Они всматривались в чёрно-кляксовый рисунок улиц, пока не потемнело в глазах.

— Бомбы, — сказал Мориц. — Ковровая бомбардировка. Тротил и белый фосфор, и никак иначе. У кого-нибудь есть возражения? Я готов их выслушать. У меня есть ответные доводы.

— Отойди подальше, — посоветовал Ульрих. — И разверни свои доводы куда-нибудь в другую сторону. А то попалишь нас по дури.

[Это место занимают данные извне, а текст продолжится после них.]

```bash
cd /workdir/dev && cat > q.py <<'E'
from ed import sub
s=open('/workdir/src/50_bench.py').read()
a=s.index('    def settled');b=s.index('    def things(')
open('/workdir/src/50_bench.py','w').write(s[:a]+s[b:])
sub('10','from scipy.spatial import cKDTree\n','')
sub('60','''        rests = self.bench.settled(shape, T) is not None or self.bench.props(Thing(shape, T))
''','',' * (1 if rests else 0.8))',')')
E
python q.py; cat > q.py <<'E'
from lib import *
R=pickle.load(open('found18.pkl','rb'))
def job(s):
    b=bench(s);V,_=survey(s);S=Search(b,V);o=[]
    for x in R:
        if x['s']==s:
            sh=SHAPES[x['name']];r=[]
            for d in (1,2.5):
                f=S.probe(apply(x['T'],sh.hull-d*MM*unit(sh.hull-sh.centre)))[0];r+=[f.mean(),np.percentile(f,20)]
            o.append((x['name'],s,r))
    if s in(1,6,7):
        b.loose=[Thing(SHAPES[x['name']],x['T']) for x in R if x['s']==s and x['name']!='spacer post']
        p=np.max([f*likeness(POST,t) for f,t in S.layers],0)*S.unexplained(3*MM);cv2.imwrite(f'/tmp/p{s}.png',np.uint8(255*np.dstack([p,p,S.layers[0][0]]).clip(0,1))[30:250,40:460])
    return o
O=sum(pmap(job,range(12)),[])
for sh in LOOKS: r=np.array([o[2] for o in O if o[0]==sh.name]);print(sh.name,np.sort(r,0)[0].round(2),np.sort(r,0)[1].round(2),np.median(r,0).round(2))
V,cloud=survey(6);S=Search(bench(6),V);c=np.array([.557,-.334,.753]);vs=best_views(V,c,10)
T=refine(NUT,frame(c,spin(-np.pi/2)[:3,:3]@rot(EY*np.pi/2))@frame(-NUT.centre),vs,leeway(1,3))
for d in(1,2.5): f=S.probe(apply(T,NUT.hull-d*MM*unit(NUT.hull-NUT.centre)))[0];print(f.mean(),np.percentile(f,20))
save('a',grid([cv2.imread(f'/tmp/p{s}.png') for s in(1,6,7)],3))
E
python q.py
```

«Я безоружен», — осознал Хаген, и вдруг включился в происходящее. Ещё секунду назад был зрителем, наблюдал сквозь двойное толстое стекло, ехал себе в поезде, а тут сразу осознал — нет стекла, сам как стекло — хрупкий и пробиваемый, и рядом никого — тени и схемы. Качается лампочка в проволочной клетке, и от стены наискось линия разлома. «Это вам, возьмите», — короткопалая рука в мелких родинках треплет конверт, как будто ждёт вознаграждения. На конверте круглый, с орлиными крыльями штамп и чернильный номер — проверено, проштемпелевано, покрыто чужими отпечатками, но всё-таки дошло, а говорили, не дойдёт. Конечно, он подписывал бумаги о неразглашении, но почта есть почта, нельзя уж совсем доводить до абсурда, что такого секретного может быть в письме, всё секретное уже вымарано, выцарапано бритвой. «Давайте! — сказал он нетерпеливо. — Что вы мнётесь?» «Даже не знаю, — нерешительно сказал помощник, нет, не Векслер, а этот, присланный недавно, вечно потный и вечно сомневающийся. — Мне кажется, надо показать шефу…» «Вам кажется…», — он потянулся выхватить — в конце концов, ну сколько можно — и что-то свистнуло, чмокнуло в плечо, толкнув назад, заставив попятиться…

— Уйдитссюда! Псст!

Воротник впился в горло: что-то вцепилось и железным крюком оттягивало, наматывая на колесо. Рывок. Он отлетел и впечатался в податливую гору, живой заслон, обхвативший его одним мощным объятием и потащивший прочь. А впереди в апокалиптическом оранжевом зареве метался рычащий Мориц, и раз за разом окатывал пламенем скользкие зеркальные столбы.